Tuesday, October 25, 2011

Recap Roundup: Top Chef Just Desserts 2.9

Picktainment on the challenge: "Anyways, the chefs will be creating a dessert inspired by an international cuisine. Chris picks France, Orlando picks Spain, Matthew takes Italian, and Sally (who worked in Miami for a while) picks Cuba. They must create a dessert that looks like an iconic savory dish from one their country."

TWOP on culinary icons: "The chefs all look like they want to die as Gail adds that they have a whole panel of chefs waiting to judge their dessert on increasingly bizarre unattainable and constantly shifting standards. Orlando is in an extra tizzy because his culinary icon Iron Chef Cat Cora is on the panel! He is obviously totally reading that off a teleprompter because NO ONE has Iron Chef Cat Cora as a culinary icon."

CultureMob on Johnny needs a drink: "Johnny shows up in the kitchen, and you know that he’s pissed Gail didn’t tell him about drinks in time for him to get out of this. He immediately starts taking it out on the chefs, shooting down Chris’ idea to make his dessert look like beef wellington with a terse 'Isn’t beef wellington English?' A quick Wikipedia search reveals that no one’s really sure where it comes from, but I’ll go with Johnny on this. Johnny is more accepting of Matthew’s idea to re-create manicotti, which is undisputedly Italian, so instead goes the old 'man, you must be feeling a LOT of PRESSURE! Do you think you’re going to be in the finale? DO YOU??' route. He also can’t shoot Orlando’s paella idea down, so he continues his tour of terror and asks Orlando who he’s threatened by, forcing Orlando to contemplate everyone else’s dish instead of his own. Insidious, Iuzzini. Sally’s up, and when she reveals that she hasn’t decided which route to go down yet, Johnny pounces. 'Are you tired? Are you stressed out?' he asks, clearly hoping to incite a nervous breakdown. 'Tell me what you’re going to do right…' he pauses, '…to make sure your dessert is better than anyone else’s.' Johnny’s a good mean girl. 'You don’t even have a plan!' he states, relentlessly. 'You’ve only got an hour and a half left!' Don’t keep Johnny away from the cocktails again, Gail. He gets angry."

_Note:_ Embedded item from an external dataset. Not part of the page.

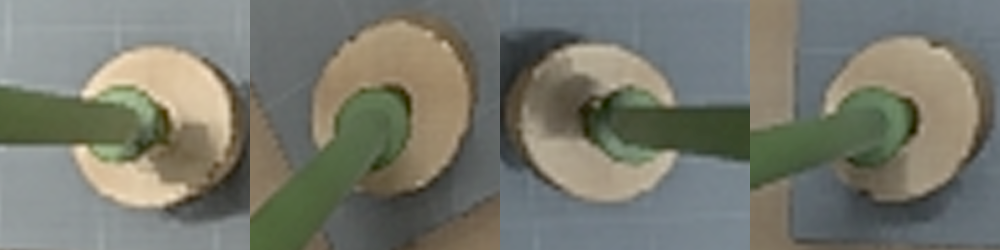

Eater on "salads": "Sally’s Cuban sandwich is awfully impressive looking, especially for being so indecisive for most of the challenge. Cream cheese and pineapple makes us think of things our grandmothers made with Jell-O and canned fruit cocktail (heavy syrup, of course). We gag a bit at the thought of the combination, but the judges mustn’t have had such a grandmother and thus no such association — so they dig it okay."

Jordan Baker on winning: "They call the chefs back, and Cat announces that the winner of this challenge is… Sally. Boooo. She’s happy to have finally won a challenge. Matthew gently and handsomely says 'I knew it was you' and hugs her. Oh, god, I bet his hugs are so good. I bet they’re like wearing a Snuggie made of cotton candy and dreams."